The One Health approach was adopted by the CDC in 2009, which housed it within its National Center for Emerging and Zoonotic Infectious Diseases. It was formally endorsed by the UN, the World Bank, and the EU in 2010. More recently, the World Bank came up with a revised operational framework to fight EIDS as a means of fulfilling its mission to promote prosperity and decrease poverty.

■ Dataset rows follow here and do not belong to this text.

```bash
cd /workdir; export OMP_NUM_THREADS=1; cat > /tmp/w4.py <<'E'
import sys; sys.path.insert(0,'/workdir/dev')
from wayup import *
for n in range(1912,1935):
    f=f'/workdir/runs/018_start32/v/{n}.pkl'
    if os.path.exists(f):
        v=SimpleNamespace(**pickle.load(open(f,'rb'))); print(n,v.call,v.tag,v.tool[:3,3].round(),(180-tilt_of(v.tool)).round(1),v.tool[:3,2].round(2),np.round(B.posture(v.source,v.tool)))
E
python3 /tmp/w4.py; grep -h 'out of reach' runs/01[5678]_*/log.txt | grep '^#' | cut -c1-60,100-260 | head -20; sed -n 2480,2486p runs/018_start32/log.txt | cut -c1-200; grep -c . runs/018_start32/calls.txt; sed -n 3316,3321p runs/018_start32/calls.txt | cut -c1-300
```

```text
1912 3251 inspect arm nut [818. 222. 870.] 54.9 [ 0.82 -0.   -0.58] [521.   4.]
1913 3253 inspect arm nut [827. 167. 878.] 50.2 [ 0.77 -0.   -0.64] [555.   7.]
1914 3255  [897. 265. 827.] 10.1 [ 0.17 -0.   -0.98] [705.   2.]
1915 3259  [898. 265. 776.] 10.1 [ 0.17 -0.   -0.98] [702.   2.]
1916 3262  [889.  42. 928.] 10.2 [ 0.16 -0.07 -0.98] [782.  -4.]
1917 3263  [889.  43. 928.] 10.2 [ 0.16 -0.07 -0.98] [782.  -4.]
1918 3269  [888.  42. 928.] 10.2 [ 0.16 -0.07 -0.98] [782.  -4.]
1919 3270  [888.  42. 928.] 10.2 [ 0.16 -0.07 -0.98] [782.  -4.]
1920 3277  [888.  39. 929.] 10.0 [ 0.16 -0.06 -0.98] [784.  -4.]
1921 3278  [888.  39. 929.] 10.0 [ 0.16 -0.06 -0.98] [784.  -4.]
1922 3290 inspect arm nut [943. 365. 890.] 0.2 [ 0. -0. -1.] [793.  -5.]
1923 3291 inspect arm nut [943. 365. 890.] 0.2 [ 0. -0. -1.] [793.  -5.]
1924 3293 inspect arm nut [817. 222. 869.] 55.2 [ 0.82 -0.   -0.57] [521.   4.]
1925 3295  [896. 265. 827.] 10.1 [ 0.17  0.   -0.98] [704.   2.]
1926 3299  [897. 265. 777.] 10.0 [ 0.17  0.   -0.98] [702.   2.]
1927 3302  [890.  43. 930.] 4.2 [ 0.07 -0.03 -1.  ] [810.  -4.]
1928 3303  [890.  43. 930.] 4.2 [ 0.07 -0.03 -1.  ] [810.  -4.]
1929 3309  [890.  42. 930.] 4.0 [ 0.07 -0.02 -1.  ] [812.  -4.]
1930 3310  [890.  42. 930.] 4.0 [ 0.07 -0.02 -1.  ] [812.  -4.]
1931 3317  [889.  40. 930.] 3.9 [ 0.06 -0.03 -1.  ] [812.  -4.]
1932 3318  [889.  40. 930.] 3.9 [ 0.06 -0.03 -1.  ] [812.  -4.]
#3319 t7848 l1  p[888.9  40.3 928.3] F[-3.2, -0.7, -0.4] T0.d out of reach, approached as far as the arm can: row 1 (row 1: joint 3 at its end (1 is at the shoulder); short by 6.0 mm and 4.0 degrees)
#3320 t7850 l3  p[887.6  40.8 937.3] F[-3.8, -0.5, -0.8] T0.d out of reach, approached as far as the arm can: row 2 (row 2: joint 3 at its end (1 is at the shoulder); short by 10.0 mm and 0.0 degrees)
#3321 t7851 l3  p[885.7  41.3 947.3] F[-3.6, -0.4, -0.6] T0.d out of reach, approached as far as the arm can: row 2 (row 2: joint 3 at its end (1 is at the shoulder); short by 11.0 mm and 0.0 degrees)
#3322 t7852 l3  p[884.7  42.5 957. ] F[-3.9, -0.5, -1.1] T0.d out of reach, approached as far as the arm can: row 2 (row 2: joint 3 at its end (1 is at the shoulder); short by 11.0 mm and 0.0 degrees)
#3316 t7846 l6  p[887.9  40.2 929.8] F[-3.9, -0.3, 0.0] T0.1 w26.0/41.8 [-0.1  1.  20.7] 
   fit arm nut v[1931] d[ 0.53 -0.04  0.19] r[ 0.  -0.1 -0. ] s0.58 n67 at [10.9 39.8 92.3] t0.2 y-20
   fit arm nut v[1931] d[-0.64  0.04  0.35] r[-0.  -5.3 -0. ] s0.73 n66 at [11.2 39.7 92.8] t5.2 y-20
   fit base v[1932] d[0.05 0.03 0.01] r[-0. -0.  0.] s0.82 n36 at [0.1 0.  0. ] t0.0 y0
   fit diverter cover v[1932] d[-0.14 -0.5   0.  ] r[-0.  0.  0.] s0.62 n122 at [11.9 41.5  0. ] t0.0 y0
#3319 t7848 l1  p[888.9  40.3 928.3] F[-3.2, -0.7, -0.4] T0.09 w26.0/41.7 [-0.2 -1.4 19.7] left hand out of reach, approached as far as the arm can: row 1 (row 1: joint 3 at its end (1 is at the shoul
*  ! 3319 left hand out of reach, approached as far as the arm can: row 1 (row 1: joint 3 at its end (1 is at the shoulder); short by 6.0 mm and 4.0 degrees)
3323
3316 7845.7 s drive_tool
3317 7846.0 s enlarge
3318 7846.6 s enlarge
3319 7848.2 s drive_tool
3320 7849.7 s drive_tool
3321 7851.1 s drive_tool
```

Our response to future epidemics, when they occur, will hinge on more than international and multidisciplinary collaboration. Scientific developments are likely to have a major impact when future EIDs arise. The new technique of vaccine design using mRNA is vastly accelerating the development of effective vaccines, the most powerful preventive tool available. Work on anti-viral medications is ongoing and could revolutionize treatment of viral diseases much as antibiotics revolutionized the treatment of bacterial diseases. Currently, the only virus for which there is effective treatment is HIV, and that treatment (which took years to develop) involves a multi-drug regimen that converts HIV into a chronic disease but rarely eradicating the infection.
We also need to strengthen the public health infrastructure in the U.S. Poor coordination, insufficient manpower, and inadequate communication to the public have afflicted domestic public health departments for years. WHO and the World Bank have focused on shoring up public health in much of the world but assumed that the richest countries would serve as models of success.
The One World framework could itself be expanded to address climate and the environment more expansively, but the basic formulation is sound. As Andrew Cunningham, Peter Daszak, and James Wood argue in their 2017 article, “One Health: Emerging Infectious Diseases and Wildlife: Two Decades of Progress?” little has been done at the policy level to address what remain major threats to health and well-being, as Covid-19 attests. It’s time to adjust our national priorities and focus on what counts.